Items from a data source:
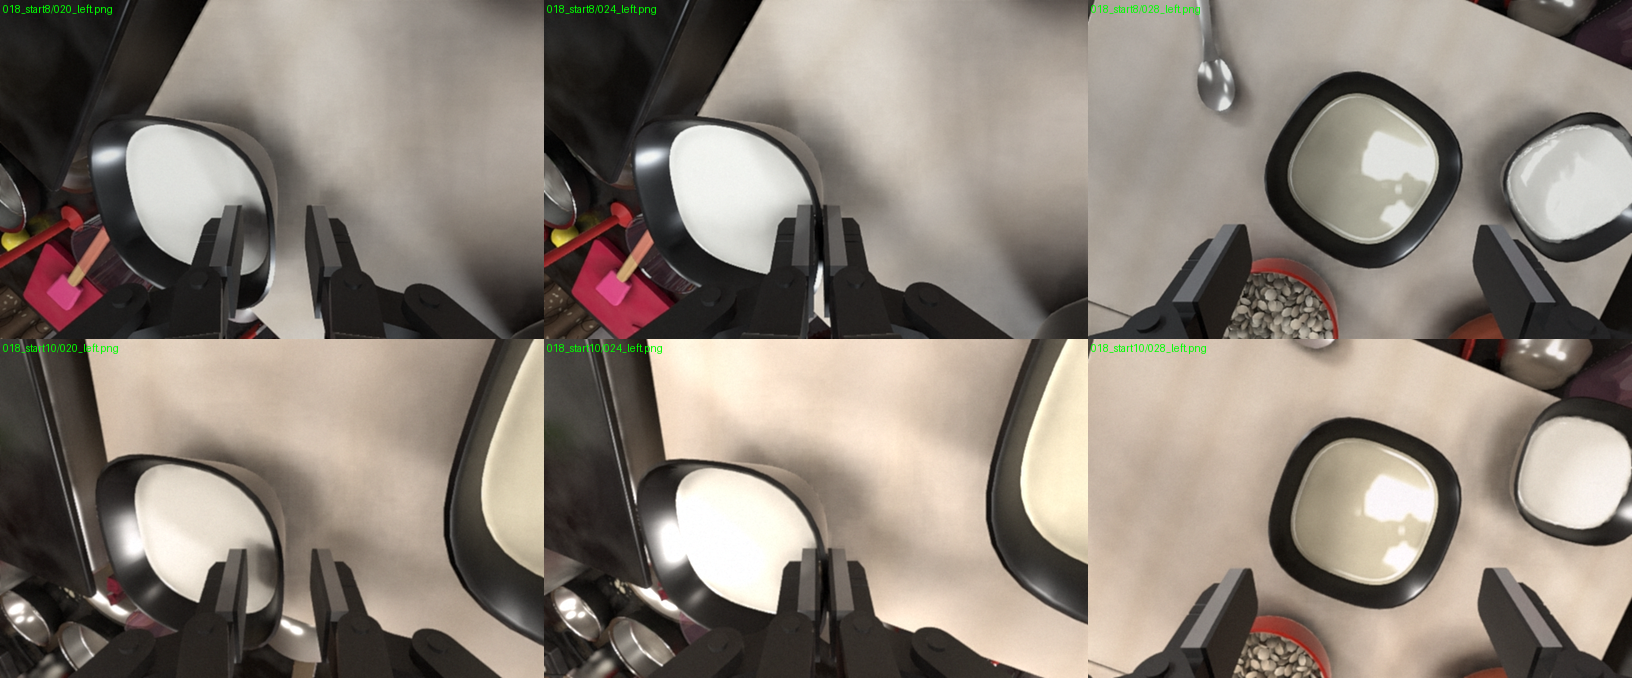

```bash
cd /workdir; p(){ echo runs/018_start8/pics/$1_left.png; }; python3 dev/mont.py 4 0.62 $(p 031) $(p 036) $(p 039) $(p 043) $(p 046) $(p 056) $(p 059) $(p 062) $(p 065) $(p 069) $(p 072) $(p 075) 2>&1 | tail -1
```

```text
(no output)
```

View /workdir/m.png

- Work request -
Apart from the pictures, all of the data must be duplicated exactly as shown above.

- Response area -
```bash
cd /workdir; p(){ echo runs/018_start8/pics/$1_left.png; }; python3 dev/mont.py 4 0.62 $(p 031) $(p 036) $(p 039) $(p 043) $(p 046) $(p 056) $(p 059) $(p 062) $(p 065) $(p 069) $(p 072) $(p 075) 2>&1 | tail -1
```

```text
(no output)
```

View /workdir/m.png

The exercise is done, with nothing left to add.